Sunday, May 13, 2012

FREEMAN AND WILLIAMS CD RELEASE SHOW AT FIDDLE AND PLOW

jeanette

 
jeanette and johnny

scott and jeanette

scott, jeanette, johnny


Two nights of extraordinary examples of mountain music. Friday night, Scott Freeman, Jeanette Williams and Johnny Williams, who record as Freeman and Williams. Every one of them is what I call a master musician. That's not a western concept. I've picked it up from eastern reading. Scott can smoke a mandolin, he writes a good song, has written several, both instrumental and vocal, sings well, plays fiddle and guitar well, very well. He teaches 60 students a week. He makes his living teaching in his corner space at Willard's frame shop. He has a good rapport with the kids. They love him. They look up to him and he inspires them. I hear him play a mandolin or sing, he inspires me. Scott is a true artist. His music satisfies by inspiration. Scott speaks of me as an artist he respects. I speak of Scott an artist I respect, too. When I think about it, I'm in awe of Scott as an artist. Jeanette is too. Last night she spoke of Scott as one of the great musicians. She said the same of Willard another time. I was glad to hear that she recognized Willard's artistry. Not many people do. Mention it to somebody and they think about it awhile, then agree. Jeanette and Johnny have great musical respect for Willard.

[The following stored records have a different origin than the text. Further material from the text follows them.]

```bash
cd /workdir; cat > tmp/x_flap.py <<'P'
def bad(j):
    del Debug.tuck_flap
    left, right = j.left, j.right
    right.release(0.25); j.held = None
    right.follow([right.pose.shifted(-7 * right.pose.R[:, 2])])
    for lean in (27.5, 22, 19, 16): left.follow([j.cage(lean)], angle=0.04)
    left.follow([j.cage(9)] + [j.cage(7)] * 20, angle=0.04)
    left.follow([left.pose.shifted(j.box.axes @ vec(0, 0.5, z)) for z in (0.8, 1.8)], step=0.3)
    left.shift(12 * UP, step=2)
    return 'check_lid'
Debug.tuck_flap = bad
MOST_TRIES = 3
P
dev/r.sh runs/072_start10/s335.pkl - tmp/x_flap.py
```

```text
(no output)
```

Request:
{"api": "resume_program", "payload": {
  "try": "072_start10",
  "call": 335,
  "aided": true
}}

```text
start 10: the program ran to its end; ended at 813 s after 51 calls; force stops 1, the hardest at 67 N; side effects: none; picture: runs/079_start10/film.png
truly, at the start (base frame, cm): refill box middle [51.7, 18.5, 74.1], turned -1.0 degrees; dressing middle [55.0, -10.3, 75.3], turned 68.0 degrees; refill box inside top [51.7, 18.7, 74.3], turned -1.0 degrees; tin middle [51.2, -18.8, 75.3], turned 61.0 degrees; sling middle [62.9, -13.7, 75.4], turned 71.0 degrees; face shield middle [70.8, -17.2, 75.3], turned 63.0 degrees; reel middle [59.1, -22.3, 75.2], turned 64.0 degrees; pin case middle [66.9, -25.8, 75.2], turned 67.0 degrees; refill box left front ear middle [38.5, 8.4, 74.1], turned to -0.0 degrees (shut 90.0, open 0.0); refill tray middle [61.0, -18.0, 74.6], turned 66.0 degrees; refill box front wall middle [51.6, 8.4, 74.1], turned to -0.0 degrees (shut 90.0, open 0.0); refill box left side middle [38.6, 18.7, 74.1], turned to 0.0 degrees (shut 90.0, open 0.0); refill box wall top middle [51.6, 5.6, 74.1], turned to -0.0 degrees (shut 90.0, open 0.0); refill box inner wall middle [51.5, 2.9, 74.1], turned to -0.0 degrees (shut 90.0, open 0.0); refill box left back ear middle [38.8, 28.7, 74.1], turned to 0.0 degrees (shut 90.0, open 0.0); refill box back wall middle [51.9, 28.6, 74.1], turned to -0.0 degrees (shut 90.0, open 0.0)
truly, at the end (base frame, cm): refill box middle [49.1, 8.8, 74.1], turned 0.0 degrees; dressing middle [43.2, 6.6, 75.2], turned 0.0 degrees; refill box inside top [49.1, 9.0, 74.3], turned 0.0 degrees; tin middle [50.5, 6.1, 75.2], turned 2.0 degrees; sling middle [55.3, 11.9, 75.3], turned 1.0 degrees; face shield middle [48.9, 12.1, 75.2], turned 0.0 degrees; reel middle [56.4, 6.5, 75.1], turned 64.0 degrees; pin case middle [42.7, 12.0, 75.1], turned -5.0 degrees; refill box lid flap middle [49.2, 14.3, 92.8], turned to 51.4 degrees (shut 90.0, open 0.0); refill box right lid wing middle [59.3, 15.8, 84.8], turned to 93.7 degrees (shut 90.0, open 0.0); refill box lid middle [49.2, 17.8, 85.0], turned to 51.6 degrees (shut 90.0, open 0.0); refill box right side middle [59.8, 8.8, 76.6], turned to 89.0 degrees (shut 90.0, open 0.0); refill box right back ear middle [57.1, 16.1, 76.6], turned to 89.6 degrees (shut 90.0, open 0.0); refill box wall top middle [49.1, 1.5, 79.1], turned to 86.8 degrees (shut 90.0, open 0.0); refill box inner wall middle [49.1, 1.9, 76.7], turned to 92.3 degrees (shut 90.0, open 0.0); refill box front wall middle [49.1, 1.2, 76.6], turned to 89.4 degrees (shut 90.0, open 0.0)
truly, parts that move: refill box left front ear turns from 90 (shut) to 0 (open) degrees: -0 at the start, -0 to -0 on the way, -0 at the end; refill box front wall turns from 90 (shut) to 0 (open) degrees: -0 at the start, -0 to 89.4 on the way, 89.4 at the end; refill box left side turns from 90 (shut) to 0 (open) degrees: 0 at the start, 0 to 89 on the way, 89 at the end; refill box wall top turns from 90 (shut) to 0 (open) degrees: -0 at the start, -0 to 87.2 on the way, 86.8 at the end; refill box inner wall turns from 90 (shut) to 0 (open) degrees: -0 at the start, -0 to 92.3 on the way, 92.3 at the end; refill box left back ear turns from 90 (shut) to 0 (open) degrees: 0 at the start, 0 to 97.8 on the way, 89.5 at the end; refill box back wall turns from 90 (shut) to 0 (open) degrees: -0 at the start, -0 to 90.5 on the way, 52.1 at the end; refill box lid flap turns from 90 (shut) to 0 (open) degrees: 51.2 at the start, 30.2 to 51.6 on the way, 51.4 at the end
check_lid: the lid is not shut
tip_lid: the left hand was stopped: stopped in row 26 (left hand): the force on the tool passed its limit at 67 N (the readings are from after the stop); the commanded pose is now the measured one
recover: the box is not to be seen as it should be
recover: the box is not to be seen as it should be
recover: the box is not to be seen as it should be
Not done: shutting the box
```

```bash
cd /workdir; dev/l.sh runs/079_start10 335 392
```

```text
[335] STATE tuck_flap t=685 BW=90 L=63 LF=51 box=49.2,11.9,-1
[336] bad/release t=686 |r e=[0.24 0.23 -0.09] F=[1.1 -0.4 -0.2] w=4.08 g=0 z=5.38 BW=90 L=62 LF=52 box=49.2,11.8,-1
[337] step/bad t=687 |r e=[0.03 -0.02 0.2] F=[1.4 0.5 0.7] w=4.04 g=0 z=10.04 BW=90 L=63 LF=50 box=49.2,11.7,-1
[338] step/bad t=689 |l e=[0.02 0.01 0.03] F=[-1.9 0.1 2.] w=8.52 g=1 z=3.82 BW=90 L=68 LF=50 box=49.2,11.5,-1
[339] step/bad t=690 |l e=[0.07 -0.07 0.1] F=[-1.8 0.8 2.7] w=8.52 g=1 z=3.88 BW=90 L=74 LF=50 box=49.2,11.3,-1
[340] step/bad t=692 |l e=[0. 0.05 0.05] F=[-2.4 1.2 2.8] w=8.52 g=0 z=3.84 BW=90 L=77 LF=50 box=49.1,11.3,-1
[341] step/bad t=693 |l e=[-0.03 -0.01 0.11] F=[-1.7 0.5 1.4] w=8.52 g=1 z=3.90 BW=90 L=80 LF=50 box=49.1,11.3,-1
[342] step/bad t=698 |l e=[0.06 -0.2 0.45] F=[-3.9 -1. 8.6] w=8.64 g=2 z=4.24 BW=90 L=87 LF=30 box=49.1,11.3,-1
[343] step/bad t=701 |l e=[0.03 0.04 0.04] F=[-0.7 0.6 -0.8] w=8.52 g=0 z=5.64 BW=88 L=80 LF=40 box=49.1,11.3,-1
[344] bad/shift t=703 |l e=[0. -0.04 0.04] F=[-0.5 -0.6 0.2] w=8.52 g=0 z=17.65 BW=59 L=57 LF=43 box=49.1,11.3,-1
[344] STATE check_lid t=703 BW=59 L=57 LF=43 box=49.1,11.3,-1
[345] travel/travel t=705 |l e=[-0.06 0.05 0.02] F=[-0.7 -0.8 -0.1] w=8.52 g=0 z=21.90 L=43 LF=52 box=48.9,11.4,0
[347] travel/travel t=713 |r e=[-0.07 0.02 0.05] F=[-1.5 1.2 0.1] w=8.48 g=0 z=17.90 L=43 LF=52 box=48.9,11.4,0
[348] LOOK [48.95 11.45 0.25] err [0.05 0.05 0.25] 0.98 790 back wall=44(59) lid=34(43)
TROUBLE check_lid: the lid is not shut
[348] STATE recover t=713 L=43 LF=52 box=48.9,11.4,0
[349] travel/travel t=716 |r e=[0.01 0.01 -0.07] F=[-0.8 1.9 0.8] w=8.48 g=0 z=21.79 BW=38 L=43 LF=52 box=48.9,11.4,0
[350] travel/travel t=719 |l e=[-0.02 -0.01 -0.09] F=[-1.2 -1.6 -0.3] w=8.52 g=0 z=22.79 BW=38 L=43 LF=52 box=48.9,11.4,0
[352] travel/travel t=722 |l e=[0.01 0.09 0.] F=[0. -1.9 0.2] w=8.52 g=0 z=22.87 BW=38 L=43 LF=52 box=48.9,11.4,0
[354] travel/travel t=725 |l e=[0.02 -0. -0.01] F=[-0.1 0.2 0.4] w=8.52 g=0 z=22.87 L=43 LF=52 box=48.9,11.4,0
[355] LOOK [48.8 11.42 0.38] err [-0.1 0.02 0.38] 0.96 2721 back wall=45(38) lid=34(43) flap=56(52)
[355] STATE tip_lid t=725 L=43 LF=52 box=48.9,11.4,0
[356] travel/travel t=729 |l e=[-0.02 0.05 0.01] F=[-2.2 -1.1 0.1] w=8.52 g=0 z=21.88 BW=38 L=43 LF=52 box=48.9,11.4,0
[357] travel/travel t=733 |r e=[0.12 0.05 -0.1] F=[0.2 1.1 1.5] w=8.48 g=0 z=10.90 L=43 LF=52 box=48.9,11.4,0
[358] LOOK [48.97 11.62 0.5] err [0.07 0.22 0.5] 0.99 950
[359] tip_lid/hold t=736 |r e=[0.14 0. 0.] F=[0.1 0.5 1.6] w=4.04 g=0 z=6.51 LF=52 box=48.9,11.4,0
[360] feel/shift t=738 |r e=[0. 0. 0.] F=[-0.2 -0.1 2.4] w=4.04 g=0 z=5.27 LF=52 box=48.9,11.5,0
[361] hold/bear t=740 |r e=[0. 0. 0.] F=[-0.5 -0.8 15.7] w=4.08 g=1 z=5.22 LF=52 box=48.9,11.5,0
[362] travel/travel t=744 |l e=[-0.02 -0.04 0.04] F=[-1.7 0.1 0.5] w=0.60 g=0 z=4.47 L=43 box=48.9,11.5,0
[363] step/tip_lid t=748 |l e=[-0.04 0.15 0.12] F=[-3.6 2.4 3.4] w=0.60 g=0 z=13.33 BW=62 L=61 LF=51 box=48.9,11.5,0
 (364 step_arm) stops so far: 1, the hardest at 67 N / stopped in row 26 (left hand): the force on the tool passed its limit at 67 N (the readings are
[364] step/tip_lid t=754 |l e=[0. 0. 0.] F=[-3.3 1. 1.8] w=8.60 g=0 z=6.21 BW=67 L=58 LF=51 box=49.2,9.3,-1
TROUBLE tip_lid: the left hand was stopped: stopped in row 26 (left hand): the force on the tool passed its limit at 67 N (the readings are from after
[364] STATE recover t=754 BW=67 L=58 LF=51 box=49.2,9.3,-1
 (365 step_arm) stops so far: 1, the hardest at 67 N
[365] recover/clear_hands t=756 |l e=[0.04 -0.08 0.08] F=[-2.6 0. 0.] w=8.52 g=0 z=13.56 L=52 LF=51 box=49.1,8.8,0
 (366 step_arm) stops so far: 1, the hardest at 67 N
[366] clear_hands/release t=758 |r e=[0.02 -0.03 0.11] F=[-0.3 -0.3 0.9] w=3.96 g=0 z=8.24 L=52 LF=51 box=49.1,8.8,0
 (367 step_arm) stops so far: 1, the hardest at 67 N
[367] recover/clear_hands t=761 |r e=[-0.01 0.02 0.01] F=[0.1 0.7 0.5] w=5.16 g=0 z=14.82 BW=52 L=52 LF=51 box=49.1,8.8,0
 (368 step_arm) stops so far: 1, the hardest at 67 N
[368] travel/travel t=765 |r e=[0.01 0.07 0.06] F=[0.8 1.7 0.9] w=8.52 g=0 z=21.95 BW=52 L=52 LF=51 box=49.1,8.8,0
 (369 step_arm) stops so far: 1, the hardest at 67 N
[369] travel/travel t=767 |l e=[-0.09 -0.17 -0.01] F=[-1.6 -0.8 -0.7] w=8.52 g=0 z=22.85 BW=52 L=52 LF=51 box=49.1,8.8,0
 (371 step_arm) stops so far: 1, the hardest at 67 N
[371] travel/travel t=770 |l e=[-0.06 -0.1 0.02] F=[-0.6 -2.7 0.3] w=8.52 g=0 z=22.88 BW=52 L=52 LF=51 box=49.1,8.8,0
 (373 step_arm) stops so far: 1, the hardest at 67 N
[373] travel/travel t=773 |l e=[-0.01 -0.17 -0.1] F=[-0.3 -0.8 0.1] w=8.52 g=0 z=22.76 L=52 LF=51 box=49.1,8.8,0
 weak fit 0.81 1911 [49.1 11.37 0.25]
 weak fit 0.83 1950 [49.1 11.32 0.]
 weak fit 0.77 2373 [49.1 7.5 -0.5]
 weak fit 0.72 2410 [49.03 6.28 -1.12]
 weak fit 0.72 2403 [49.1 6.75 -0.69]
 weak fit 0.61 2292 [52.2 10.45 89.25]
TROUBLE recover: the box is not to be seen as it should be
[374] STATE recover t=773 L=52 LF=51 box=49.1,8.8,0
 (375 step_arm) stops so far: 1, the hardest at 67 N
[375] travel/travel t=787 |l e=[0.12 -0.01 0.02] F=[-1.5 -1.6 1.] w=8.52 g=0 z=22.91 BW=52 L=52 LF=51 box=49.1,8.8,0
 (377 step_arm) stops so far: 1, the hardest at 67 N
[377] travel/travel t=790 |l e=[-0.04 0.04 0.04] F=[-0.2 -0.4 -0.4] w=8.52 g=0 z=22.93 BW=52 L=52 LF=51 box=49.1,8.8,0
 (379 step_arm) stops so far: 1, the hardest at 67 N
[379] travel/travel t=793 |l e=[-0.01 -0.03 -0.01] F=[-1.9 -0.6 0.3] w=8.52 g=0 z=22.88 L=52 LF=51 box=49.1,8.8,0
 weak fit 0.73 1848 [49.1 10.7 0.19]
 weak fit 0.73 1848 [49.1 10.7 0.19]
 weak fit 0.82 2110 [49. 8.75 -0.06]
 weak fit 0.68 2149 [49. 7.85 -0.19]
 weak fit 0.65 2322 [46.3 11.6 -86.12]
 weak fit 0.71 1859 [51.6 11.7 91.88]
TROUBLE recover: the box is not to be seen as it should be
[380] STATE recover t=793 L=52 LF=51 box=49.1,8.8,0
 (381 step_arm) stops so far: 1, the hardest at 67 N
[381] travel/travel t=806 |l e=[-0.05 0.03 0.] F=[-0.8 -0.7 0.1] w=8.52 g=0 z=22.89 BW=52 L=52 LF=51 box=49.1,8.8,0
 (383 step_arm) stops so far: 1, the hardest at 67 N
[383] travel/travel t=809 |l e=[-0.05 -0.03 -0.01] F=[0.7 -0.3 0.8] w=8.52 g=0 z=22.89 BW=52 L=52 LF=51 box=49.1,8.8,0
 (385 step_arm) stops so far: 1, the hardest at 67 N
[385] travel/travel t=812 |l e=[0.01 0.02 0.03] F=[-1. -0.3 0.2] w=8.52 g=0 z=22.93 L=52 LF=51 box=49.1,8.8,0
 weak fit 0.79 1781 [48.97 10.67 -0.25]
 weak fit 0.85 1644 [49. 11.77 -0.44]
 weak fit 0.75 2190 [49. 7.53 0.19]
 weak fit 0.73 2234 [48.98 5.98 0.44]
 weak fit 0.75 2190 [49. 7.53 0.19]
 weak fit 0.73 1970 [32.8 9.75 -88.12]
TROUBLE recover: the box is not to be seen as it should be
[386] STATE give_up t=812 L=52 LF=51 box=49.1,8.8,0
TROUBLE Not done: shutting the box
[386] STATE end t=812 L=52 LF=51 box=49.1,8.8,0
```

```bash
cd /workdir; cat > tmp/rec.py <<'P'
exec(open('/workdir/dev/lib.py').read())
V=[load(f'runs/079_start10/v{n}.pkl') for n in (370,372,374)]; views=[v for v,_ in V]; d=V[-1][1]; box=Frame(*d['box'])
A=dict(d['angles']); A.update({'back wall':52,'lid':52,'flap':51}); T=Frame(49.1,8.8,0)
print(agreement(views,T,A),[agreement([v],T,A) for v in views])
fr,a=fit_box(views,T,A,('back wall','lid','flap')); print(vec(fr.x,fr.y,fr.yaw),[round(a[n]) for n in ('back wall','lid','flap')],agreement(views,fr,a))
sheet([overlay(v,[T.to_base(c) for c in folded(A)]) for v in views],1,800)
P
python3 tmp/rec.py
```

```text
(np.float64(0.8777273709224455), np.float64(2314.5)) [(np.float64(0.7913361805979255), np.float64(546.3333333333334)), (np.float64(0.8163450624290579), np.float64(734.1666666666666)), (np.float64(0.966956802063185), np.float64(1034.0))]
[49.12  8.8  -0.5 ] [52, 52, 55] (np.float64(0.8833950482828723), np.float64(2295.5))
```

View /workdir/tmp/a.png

They rocked the place. The seats had maybe five vacancies. The audience was 100% appreciative. The audience at the Fiddle and Plow shows has gradually grown of people who come back every week. We who return every week have become friends after a couple years. We are the people who fully appreciate Willard's musicianship and Scott's. For myself, it's 40 miles one way. I think nothing of the drive. If it were anything else, I'd get bored by the drive. I approach Woodlawn in anticipation of the music that will be played, Willard and Scott opening with a couple songs, then whatever band or individual has been invited and accepted. Last night, Freeman and Williams. The three of them play so well together it's like a new entity has emerged, Freeman and Williams. They flow together like water in a stream. They appreciate each other with genuine respect. The music that occurs when they set it in motion is the real deal, music. All three are songwriters. All three are singers. And all three are musicians among the ones who carry the tradition. Jeanette got bluegrass music award for traditional singer of the year in 12 and 09. I only say that as an objective measure of the quality of her singing to support my subjective feeling around what I hear.


Every one of them is an excellent singer independently of each other, and together they sing as one voice. It just now occurred to me I'd like to hear an album of them produced by TBone Burnett. It would cost too much to justify it, and them doing it their own way is what they're about. I still think TBone could draw a dynamite album out of them that would make them need a tour bus. But that's not what they want. I want for them what they want for themselves. The TBone Burnett thought was just a momentary spark. Here I go down that wrong road again, going back where I've already been. Jeanette does indeed know how to deliver a song. Beautiful bird voice. She has a feminine spirit behind her voice that shapes every note with the facility of Scott's mandolin pick. Johnny sings John Henry and June Apple in new ways that give both songs a freshness. These three getting together for a "project" is made in heaven. It won't be a big seller, but it will pay its expenses and enough for a second printing when needed.


For Scott, this trio seems to me the next step beyond Alternate Roots. Every album I have with Scott on it is a supreme example of music of the contemporary Central Blue Ridge. I won't go at best and best of, none of that. Like Scott told me the day I mentioned Alternate Roots is a goo-ood band. He said, "There's a lot of good bands." Yeah. There's an awful lot of good bands. I look at YouTube a lot. and see anything, everything there. One of my favorites is the Hillbilly Gypsies doing the Hazel Dickens song, West Virginia My Home. When I hear the Hillbilly Gypsies I think of what Scott said. There are the Moron Brothers, the list could fill a library. Alternate Roots had a special sound that was their own. Each album was a stair step ahead of the one before. It was that way from the first to the fourth. The fourth was, to my ear, their apex album. I actually grieved for six months after the band's demise, as for a friend of many years.



Scott's music runs through his different bands, Skeeter and the Skidmarks, Alternate Roots, The Hungry Hash House Ramblers, Freeman and Williams. The music he makes with Willard I like/love as much as all the others. Scott and Willard have a musical rapport like Scott and Steve Lewis, though in its own way. With Steve Lewis, they have Josh Scott's bass keeping rhythm. With Willard, Willard's guitar keeps the rhythm for Scott to skate on with his mandolin, fiddle or guitar. They sing well together. Uploading the videos of Scott and Willard to YouTube I've listened to every one of them at least once, many of them multiple times, I'm always struck by how good they are together. I never tire of hearing them open the show every week. Everyone who goes there feels the same. We look forward to it.